Шиловский: «Так ведь бандиты все… изуродуют, разграбят, уничтожат…»
Макар: «Осознал или хитришь?»
Шиловский: «Ну, считай? что осознал…»
То есть создатели фильма противопоставляют тлену, который описывает Блок, русскую культуру и жизнерадостность. Шиловский побеждает сначала тлен внутри себя, а потом гибнет, защищая культуру, от бандита Лагутина, который этим тленом пропитан и потому пытается ее уничтожить. Чем же тогда были наши «лихие 90-е», как не триумфом таких вот «лагутинцев»? После того как они почти добили культуру, у нас не осталось жизненного оптимизма и «настоящей цели», а если ее нет, то какая самостоятельность? И что такое наша интеллигенция, которая приветствовала банду «лагутинцев» в «славные 90-е», как она их любит называть?

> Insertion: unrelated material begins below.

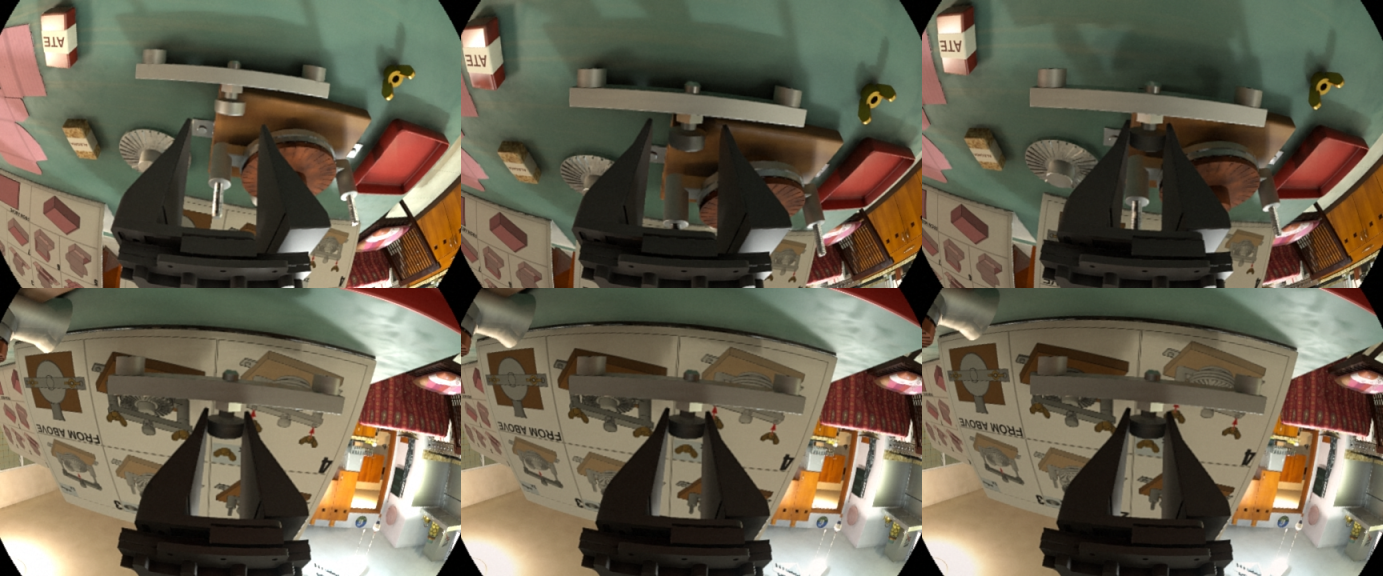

А как ведет себя противник, он же «партнер»?
Следуя сказанному Черчиллем, он не расстреливал античные статуи из пистолета, а насыщал свои институты и спецслужбы выдающимися специалистами по античности. Не случайно директором Королевского института международных отношений, более известного как Chatham House, был такой крупнейший знаток античной культуры, как Арнольд Тойнби (1889−1975).
Расшифровкой же кодов знаменитой немецкой шифровальной машины «Энигма» занимался другой суперспециалист по античной культуре — Фрэнк Эзра Эдкок (1886−1968). Эдкок был профессором древней истории Кембриджского университета и по совместительств, работал в Блетчли-Парк, она же Station X, где располагалось главное шифровальное подразделение Великобритании — Правительственная школа кодов и шифров.
Легендарный разведчик Лоуренс Аравийский, помимо прочего, зачем-то перевел «Одиссею» Гомера. Какой же уровень понимания и знания Античности должен был быть, чтобы это осуществить!
Подобный список специалистов по Античности, так или иначе связанных со спецслужбами Великобритании, можно было бы продолжить. И продолжить его можно было бы потому, что Британия, как во времена империи, так и сегодня, всегда хотела, во-первых, быть, а во-вторых, знать и понимать, а знать и понимать, для того чтобы управлять. А в представлении британской элиты, да, честно говоря, и любой элиты, претендующей на самостоятельность, эти две культурные составляющие, бытие и управление, всегда были связаны воедино.
Кто-то может сказать, что Британская империя распалась гораздо раньше, чем СССР, и потому это плохой пример. На это я отвечу, что, во-первых, «еще не вечер», во-вторых, наличие самостоятельного бытия не гарантирует отсутствие поражений, в-третьих, тут можно было бы начать очень непростой разговор о том, что некоторые специалисты называют «скрытой империей», утверждая, что она просто ушла из легальной, открытой зоны и продолжила существовать. Кроме того, можно было бы обсудить роль Арнольда Тойнби в холодной войне против СССР. Да и сегодня Chatham House по-прежнему достаточно очевидно работает против России. В-четвертых же, в этой статье в мою задачу входило показать корреляцию между самостоятельностью общества и государства и их отношением к культуре. Что мне, надеюсь, уже удалось сделать.